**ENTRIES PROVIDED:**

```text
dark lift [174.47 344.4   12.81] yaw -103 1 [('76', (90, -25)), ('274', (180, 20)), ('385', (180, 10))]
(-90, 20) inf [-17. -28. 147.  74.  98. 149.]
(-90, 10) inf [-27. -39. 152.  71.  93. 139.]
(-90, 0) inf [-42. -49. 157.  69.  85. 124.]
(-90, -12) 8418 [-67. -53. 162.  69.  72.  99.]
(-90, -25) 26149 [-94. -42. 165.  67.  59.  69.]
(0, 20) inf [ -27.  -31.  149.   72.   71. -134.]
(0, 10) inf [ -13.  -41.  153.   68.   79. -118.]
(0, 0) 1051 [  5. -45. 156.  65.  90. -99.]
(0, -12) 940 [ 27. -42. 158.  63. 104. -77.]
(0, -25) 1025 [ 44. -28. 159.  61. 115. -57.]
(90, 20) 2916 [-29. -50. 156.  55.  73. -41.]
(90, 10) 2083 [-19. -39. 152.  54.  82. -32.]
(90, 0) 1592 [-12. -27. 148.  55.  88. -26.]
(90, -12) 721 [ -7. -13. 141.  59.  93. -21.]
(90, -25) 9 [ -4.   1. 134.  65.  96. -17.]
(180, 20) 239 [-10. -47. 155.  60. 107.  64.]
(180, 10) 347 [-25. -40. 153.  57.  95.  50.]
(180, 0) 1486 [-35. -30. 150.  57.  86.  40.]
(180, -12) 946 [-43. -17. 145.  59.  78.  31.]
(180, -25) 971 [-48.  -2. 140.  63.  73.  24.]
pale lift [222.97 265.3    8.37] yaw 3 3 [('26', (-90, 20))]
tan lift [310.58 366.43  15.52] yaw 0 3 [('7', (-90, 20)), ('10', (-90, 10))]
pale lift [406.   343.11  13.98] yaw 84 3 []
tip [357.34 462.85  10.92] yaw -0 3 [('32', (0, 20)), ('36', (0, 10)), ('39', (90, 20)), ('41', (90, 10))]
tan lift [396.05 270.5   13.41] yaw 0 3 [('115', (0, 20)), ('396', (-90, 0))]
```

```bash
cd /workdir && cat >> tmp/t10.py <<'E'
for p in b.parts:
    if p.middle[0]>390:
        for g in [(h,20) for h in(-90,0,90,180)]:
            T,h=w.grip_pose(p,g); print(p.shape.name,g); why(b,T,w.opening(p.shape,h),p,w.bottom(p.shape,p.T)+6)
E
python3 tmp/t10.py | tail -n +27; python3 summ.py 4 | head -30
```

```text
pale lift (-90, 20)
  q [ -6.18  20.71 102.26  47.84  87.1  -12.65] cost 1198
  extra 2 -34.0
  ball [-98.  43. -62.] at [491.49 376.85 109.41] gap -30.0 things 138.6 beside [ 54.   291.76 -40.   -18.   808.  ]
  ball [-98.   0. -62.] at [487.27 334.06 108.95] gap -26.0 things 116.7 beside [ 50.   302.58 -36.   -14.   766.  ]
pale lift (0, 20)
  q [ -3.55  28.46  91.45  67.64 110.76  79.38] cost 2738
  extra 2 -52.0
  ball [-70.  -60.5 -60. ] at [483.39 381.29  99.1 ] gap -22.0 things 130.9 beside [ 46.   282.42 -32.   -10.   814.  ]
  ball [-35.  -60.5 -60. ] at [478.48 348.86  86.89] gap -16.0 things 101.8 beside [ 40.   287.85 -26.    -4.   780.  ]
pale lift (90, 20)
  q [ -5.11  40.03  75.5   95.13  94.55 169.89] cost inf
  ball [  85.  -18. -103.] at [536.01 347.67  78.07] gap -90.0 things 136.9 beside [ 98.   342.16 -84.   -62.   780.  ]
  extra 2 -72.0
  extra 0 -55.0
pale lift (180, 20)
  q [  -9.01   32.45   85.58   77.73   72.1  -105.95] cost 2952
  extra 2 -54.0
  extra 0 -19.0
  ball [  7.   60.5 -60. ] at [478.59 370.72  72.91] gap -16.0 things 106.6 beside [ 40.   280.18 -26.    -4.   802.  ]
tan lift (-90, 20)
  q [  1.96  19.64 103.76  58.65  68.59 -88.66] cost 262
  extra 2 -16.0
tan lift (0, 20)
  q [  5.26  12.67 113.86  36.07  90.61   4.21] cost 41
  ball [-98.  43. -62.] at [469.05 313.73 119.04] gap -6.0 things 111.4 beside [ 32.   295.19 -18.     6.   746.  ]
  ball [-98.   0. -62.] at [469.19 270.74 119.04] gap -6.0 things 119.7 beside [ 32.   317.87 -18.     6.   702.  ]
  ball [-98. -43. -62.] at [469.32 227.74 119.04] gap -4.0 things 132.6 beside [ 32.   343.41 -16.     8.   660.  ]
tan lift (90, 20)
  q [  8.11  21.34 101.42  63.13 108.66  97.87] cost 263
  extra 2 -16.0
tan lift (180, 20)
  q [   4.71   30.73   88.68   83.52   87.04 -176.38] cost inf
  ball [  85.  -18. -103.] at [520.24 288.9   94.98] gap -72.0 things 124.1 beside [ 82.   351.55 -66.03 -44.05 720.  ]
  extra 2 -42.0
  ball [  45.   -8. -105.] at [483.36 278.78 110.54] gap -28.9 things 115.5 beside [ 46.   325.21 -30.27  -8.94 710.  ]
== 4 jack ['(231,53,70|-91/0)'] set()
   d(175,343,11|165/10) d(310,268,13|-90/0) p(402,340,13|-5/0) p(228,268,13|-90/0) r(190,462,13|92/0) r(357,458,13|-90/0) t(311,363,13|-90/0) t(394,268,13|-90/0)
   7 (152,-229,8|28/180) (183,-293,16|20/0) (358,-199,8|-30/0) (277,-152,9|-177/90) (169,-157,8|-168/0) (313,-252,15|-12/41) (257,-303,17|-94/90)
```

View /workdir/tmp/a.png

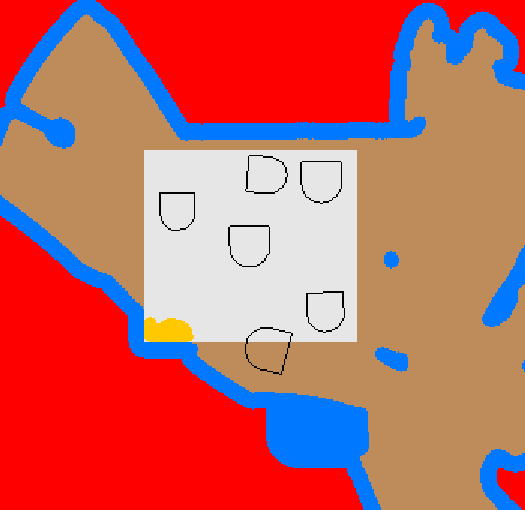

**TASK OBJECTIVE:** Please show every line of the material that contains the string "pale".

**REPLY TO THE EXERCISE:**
pale lift [222.97 265.3    8.37] yaw 3 3 [('26', (-90, 20))]
pale lift [406.   343.11  13.98] yaw 84 3 []
pale lift (-90, 20)
pale lift (0, 20)
pale lift (90, 20)
pale lift (180, 20)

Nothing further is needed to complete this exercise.